The small cast is tight-knit and turns in a great performance, and for once, I have to single out the sound design as being outstanding. A recurring feature of The Death Collectors is a mysterious radio signal, and it’s engineered to sound like a cross between an old modem connect sequence and a scream of blind terror; even though this sound is replayed a lot in the course of the three-part story, it never ceases to be unnerving, and the listener doesn’t have a chance to grow jaded about it. It’s an interesting effect into which a lot of thought and work was obviously poured. There are some interesting directorial choices as well, including the decision to have a female computer voice cheerfully announce that the entire situation is destined to end in death for all. This isn’t played for laughs a la Eddie from Hitchhiker’s Guide To The Galaxy – again, the effect is unnerving.
What’s even more interesting is that the main threat in this story could have been – if not for some rather draconian contractual terms forbidding Big Finish to refer directly to the new TV series – either the Vashta Nerada (Silence In The Library / Forest Of The Dead), or something that would evolve into the Vashta Nerada. There’s not even anything to craftily suggest that connection, but the nature of the threat – including the dead explorer’s reanimated/inhabited space suit – is enough to instantly make me think of those TV episodes, and it would explain the tenth Doctor’s familiarity with the creatures as well as his awareness that it’s a threat from which to flee immediately. It really is too bad that the show’s history is carved up like this – it doesn’t really diminish this story, but it would probably help Big Finish move some more CDs if they could weave their audio stories into the larger tapestry of Doctor Who – new as well as old.
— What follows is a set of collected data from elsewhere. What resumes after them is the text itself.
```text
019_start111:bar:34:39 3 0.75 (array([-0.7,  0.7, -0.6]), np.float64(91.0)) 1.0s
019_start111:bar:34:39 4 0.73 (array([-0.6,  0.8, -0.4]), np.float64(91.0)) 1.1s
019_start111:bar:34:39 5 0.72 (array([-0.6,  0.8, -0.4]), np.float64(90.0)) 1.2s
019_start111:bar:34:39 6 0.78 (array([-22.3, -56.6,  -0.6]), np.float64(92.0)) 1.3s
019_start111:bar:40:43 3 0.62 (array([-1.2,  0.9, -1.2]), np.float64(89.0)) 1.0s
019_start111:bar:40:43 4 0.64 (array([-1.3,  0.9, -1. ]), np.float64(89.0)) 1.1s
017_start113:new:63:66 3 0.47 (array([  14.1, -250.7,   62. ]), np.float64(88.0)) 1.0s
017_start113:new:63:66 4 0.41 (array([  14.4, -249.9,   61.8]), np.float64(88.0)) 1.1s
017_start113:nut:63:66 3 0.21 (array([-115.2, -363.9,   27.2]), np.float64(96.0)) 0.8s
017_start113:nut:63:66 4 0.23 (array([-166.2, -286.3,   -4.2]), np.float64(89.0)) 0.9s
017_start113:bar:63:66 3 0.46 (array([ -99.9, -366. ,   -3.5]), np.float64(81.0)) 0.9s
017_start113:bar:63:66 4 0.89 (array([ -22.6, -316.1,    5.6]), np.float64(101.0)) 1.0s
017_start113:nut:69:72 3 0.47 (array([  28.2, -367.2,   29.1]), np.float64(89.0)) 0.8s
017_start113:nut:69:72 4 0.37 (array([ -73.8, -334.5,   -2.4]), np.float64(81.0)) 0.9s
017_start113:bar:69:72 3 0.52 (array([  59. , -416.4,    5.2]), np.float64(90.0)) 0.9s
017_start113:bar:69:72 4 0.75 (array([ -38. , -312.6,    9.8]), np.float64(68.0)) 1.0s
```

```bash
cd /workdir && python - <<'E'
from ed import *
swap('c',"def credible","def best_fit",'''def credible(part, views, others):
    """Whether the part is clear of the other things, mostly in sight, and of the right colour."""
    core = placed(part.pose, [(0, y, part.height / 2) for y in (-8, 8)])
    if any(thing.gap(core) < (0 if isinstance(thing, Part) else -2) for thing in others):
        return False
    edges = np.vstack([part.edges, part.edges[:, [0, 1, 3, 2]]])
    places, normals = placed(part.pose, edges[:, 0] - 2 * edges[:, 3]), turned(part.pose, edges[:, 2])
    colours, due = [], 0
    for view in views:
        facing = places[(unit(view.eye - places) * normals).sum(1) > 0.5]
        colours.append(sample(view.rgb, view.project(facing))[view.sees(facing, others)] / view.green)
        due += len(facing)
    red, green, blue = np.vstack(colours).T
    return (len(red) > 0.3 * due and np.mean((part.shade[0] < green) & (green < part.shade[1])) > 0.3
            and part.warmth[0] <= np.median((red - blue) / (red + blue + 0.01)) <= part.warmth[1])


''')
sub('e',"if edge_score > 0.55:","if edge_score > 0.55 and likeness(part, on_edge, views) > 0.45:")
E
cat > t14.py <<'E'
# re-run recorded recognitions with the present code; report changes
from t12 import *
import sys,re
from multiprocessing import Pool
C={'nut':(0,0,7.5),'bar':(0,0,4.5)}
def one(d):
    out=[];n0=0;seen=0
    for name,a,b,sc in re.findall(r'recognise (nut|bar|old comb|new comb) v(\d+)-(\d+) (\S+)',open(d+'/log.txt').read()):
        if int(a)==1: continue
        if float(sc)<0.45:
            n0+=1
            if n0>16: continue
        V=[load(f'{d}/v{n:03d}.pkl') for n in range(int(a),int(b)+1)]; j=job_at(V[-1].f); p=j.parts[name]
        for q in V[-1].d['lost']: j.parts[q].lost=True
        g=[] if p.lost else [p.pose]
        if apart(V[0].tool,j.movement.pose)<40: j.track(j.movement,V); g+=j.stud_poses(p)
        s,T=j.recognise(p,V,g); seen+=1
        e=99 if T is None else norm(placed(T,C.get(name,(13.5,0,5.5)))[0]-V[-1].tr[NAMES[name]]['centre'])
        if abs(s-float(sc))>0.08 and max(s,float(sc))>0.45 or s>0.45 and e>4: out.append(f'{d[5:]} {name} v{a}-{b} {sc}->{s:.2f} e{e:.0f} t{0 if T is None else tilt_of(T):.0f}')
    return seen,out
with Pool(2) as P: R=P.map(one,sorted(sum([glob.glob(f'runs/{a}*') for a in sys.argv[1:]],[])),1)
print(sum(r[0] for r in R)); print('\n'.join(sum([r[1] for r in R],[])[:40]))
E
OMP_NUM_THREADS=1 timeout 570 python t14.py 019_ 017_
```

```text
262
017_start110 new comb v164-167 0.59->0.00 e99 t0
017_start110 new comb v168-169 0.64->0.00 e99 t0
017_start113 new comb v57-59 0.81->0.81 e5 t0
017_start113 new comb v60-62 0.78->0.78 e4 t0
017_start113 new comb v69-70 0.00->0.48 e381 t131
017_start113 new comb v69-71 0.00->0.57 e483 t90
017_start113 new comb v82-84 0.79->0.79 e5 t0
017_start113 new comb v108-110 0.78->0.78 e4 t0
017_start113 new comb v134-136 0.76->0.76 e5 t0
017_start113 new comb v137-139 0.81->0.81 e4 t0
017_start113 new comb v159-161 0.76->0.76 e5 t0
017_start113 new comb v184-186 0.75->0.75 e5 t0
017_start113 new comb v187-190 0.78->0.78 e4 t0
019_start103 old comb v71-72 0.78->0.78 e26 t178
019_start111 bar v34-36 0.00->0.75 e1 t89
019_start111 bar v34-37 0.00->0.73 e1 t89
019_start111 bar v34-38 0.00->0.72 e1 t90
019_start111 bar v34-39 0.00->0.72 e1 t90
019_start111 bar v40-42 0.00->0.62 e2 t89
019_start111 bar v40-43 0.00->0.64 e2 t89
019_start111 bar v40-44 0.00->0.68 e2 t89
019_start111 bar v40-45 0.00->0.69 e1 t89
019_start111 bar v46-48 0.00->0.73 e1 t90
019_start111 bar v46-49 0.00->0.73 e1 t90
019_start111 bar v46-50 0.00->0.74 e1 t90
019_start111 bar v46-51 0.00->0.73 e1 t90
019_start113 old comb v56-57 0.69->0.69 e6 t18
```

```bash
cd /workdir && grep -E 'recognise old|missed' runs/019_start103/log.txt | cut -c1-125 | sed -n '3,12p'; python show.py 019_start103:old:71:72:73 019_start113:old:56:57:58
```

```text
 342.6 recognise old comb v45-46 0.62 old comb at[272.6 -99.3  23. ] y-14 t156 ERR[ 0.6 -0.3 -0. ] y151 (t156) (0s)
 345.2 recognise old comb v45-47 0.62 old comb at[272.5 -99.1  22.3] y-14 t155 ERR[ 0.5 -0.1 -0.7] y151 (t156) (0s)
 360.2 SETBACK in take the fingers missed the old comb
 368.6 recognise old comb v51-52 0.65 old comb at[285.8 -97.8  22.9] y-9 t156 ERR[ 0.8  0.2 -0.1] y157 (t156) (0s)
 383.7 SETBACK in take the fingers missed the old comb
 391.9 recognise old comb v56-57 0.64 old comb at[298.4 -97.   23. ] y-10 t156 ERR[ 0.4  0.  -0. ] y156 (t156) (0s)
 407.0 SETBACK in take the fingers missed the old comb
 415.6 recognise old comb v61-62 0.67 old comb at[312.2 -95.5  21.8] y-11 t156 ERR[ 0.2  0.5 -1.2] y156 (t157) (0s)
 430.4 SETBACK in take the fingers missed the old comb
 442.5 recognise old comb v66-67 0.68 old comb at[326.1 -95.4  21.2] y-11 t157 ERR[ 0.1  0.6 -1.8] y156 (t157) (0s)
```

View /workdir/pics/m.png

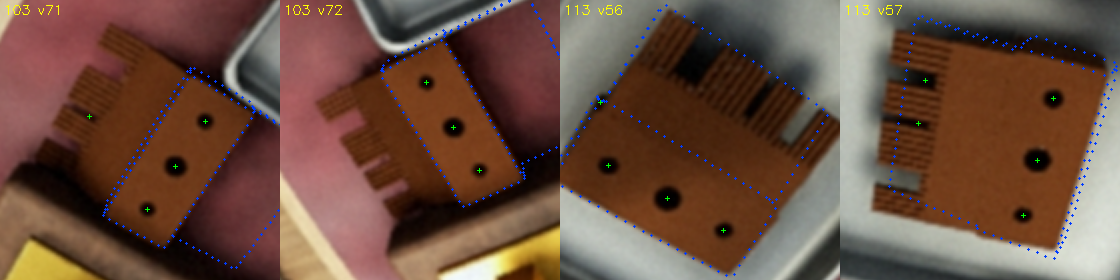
There are also a few intriguing implications that this story may take place fairly close to the seventh Doctor’s demise in the 1996 TV movie; Puccini’s “Madame Butterfly” is prominent, and the Doctor even announces his refusal to die “to the sound of elevator music.” It’s a neat and unexpected little reference with just a touch of ironic foreshadowing.
Spider’s Shadow, this CD’s one-part story, adds an almost-too-neat prologue to the loose thread of the Decay left dangling at the end of The Death Collectors, though maybe this is a case where one could make an argument for squeezing a second episode out of the “tag-along” story – it’s all just too quick. Its experiment in non-linear storytelling falls a bit flat as well; there may still be room to play with that as a plot device, but with Creatures Of Beauty and Flip-Flop behind us, both of them enjoyable and interesting, there’s already stiff competition within the Big Finish Doctor Who stories alone. Anyone hoping to do the non-linear thing had better have a good gimmick – better than this one, at any rate.